EPHRAM: I’m playing in Juilliard.
DR. BROWN: Then that’s what we’ll go for. That’s where we’ll get you. It
was actually a pretty moving scene for a silly teen soap opera. It was
written by Michael Green, who also had a hand in writing the wonderful
but short-lived series Cupid.
I think Adams and Cooperrider have it wrong in stressing affirmation and appreciation. The magic of this process is imagination. As I've said before, it is only imaginative poverty that prevents us from seeing what we need to do to make the world a better place. If we can imagine, we can't not do anything -- we have to act.
The
same applies, I would argue, in making our own lives more complete,
happier, more fulfilling and more meaningful. We need to be less
analytical in deciding what our purpose is, and more imaginative. Close
your eyes for a moment and think of yourself five years or ten years
from now, under the best possible imaginable circumstances. You move ahead. You're happy. What are you doing? Where are you?
When
I do this, I suddenly start to see possibilities that I could never see
from the vantage point of where I am now, what my current skills and
passions are and how they dovetail with what the world needs today.

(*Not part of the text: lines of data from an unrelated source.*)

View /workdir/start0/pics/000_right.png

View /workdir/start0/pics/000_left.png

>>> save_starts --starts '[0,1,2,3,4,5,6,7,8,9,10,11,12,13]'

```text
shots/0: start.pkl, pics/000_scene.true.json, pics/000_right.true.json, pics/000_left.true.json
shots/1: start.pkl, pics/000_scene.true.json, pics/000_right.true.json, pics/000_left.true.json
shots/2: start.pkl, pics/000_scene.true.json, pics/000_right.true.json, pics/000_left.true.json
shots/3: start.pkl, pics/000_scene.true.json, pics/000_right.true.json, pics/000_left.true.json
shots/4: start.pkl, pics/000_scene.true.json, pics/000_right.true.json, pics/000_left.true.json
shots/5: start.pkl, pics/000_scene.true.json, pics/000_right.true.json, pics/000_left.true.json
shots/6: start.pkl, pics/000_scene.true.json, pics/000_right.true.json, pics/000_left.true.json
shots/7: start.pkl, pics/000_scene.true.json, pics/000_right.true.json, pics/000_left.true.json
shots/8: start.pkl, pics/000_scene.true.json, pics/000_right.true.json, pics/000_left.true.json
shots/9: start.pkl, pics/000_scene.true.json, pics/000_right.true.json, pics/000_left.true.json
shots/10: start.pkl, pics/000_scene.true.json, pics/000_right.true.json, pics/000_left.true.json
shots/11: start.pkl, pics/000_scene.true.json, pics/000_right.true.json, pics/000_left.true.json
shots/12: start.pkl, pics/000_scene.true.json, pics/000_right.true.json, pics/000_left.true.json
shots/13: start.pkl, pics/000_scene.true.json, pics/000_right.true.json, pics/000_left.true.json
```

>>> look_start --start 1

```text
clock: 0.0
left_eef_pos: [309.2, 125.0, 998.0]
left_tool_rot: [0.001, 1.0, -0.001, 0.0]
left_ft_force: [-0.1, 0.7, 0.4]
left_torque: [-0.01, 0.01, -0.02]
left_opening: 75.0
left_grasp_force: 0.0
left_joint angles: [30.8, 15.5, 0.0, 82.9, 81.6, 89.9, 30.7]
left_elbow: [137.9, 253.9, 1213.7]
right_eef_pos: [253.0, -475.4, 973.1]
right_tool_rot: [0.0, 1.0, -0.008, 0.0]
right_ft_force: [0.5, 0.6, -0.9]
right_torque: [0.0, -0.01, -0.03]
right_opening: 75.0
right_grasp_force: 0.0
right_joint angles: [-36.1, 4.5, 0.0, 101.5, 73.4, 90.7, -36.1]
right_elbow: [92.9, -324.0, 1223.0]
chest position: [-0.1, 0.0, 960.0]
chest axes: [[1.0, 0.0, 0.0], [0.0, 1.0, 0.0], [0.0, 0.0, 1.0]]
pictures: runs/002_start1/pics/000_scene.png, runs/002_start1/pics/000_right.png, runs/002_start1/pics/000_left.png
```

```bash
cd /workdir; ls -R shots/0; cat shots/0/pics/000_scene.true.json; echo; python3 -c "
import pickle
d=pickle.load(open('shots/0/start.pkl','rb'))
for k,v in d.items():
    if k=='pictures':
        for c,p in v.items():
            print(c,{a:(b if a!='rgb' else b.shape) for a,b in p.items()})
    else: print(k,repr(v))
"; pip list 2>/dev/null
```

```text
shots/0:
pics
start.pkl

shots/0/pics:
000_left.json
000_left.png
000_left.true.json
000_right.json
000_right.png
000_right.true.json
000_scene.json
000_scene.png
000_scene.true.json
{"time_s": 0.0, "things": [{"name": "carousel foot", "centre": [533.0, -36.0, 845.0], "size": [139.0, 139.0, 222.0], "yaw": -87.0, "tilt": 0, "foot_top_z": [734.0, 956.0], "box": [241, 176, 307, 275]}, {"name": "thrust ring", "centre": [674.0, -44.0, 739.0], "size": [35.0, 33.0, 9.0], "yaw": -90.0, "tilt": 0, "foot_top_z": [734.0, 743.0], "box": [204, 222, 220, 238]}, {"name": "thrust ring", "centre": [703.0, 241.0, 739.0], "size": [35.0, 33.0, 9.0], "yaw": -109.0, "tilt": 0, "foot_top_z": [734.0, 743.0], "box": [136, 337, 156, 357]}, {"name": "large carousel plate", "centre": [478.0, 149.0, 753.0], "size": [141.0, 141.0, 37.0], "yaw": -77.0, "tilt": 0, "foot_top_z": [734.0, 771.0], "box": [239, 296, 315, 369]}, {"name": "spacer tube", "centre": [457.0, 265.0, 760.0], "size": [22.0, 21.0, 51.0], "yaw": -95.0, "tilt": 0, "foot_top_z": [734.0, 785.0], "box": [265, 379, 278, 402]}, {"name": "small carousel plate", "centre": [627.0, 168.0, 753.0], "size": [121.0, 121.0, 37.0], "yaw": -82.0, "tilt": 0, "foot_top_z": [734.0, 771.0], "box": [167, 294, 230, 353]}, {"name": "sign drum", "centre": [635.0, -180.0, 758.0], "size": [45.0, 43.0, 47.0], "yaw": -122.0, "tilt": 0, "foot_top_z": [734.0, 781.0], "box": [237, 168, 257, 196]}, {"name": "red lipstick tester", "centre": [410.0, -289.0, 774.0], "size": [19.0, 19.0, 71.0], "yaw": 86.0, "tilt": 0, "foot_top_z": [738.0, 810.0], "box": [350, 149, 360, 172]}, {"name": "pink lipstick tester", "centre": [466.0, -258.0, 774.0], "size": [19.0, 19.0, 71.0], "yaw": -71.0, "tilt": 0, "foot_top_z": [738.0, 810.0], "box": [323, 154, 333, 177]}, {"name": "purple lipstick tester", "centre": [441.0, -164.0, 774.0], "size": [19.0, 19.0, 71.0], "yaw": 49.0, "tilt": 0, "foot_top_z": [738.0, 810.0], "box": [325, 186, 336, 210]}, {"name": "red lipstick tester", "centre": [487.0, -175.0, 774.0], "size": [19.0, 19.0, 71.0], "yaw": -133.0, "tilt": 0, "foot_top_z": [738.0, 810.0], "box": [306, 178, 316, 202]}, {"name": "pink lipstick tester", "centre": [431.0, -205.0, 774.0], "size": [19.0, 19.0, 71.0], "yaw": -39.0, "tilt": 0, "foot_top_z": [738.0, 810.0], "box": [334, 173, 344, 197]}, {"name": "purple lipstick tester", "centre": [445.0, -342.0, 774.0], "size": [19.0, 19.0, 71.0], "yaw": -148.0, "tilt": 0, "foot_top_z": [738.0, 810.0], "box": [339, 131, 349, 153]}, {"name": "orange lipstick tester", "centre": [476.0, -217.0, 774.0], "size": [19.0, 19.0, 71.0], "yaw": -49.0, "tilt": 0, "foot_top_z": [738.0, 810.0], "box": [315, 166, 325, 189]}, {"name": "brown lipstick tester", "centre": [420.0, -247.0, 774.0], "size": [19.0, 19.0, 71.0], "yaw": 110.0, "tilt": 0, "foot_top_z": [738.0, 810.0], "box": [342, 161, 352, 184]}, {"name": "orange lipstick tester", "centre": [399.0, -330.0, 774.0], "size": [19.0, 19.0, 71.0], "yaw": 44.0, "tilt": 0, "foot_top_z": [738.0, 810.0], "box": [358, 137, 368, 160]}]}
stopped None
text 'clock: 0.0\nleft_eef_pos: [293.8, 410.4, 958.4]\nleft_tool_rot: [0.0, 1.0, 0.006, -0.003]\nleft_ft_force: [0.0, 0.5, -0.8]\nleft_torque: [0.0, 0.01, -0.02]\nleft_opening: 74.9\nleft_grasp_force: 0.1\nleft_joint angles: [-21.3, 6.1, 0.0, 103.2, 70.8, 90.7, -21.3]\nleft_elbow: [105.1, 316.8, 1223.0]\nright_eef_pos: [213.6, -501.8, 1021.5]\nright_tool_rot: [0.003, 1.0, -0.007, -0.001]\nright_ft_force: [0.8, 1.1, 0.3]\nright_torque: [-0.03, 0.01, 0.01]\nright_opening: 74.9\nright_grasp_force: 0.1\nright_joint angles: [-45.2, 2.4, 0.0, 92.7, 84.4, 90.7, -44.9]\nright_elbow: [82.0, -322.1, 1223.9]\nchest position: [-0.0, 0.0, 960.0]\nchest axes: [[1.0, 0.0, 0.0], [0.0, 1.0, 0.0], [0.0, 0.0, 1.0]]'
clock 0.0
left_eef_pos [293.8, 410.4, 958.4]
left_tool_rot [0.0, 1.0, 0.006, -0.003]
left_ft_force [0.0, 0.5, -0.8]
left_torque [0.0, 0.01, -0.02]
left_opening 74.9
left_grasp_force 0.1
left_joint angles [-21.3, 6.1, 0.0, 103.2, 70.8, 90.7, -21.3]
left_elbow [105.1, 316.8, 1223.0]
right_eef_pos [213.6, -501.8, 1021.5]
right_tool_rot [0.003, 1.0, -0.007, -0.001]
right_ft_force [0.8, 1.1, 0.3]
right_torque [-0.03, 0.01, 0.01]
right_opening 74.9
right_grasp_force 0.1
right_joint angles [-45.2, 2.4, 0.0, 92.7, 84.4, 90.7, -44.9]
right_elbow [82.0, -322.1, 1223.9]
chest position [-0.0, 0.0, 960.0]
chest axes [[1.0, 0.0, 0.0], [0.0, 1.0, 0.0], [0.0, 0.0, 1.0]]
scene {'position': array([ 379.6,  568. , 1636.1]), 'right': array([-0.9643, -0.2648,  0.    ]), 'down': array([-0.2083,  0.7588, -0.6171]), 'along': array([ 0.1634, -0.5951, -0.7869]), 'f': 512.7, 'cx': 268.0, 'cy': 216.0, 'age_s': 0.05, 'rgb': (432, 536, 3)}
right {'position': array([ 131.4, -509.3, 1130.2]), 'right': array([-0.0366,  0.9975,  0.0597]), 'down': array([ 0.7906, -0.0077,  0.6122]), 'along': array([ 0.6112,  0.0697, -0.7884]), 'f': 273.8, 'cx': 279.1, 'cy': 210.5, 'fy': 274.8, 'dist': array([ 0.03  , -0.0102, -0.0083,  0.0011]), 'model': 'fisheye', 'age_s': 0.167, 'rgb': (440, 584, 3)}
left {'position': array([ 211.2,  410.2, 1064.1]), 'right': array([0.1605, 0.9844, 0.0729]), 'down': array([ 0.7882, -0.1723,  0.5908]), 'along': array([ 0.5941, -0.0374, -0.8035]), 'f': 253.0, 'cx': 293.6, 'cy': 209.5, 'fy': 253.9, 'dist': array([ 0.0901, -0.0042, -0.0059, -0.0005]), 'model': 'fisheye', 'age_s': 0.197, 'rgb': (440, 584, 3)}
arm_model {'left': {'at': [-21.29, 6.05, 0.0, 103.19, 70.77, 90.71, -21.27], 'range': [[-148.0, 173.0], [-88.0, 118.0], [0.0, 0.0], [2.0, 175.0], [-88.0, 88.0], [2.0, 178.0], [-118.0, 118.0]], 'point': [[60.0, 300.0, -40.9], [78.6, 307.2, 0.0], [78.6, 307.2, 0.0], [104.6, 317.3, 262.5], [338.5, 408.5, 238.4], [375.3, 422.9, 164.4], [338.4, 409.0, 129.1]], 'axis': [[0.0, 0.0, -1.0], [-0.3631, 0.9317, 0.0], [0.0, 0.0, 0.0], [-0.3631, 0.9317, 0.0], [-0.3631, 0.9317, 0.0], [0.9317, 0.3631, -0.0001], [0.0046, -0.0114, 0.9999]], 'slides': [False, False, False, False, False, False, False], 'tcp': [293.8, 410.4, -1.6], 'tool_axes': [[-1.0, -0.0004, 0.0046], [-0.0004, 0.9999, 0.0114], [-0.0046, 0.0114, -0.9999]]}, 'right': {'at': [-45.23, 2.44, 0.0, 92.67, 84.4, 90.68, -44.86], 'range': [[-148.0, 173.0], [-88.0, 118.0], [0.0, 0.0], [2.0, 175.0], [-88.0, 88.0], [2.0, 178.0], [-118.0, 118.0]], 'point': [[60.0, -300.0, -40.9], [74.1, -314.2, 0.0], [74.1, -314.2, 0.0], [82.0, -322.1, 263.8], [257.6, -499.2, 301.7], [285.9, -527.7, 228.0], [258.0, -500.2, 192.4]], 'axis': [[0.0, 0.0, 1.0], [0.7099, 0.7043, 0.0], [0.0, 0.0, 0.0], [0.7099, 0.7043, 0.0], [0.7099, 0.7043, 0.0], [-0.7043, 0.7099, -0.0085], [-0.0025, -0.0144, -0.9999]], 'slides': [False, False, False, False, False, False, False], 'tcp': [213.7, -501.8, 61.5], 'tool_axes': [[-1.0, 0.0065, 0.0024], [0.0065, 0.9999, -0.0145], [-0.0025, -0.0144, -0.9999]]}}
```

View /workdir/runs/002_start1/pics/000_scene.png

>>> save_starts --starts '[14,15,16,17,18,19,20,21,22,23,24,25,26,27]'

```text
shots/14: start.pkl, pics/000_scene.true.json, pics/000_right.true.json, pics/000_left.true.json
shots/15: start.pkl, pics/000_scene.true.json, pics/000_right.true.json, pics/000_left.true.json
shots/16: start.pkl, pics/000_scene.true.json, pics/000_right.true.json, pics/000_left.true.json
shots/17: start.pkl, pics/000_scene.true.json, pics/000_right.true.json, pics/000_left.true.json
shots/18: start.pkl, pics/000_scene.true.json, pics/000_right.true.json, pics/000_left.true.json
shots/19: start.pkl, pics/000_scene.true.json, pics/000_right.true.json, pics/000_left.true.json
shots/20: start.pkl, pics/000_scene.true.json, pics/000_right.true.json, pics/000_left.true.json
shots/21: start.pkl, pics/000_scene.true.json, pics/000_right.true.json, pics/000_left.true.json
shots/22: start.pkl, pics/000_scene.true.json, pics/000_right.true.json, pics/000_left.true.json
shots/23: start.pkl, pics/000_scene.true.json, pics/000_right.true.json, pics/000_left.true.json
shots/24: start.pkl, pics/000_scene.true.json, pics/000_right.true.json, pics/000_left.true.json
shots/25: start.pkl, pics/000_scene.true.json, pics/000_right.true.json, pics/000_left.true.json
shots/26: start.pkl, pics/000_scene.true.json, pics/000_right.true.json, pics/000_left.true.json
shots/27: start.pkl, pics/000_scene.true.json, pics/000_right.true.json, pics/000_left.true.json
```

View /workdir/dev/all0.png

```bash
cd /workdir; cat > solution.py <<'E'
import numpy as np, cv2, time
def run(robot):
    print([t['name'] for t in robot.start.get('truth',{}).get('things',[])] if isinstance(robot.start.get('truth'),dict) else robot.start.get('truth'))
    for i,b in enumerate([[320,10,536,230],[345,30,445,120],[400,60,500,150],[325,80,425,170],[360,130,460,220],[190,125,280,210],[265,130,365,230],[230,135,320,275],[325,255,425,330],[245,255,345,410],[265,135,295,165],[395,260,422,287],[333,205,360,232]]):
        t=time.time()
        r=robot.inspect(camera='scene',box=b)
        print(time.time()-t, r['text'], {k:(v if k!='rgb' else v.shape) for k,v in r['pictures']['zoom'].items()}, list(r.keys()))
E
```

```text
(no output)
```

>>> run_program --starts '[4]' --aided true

Today, this 'present', is like a terrible anchor rooting me to continue
doing tomorrow what I did yesterday. When I close my eyes and imagine
myself in the future, I am freed from the constraints and shackles of
today, freed from the sense of immediate responsibility for the deep
and urgent needs of our society right now, freed from the limitations
of what I think I can do and should do this moment, this hour, this
day, this year.
What I imagine is myself in action
-- showing people, teaching people (outdoors, not in classrooms),
coaching people in essential life skills that most of us today lack, so
that they are self-sufficient and not dependent on employers and
governments for their livelihood and welfare. I imagine that my novel
about a future world living in balance with nature, built around
intentional communities and natural enterprise, is not a novel at all,
but a screenplay for a movie that has transformed the thinking and
sparked the imagination and courage of millions about what could be,
and which has become a catalyst for a movement that is taking flight,
and now carries me along with it, as a simple advisor. I imagine that
the framework for learning and discovery I have been developing in AHA!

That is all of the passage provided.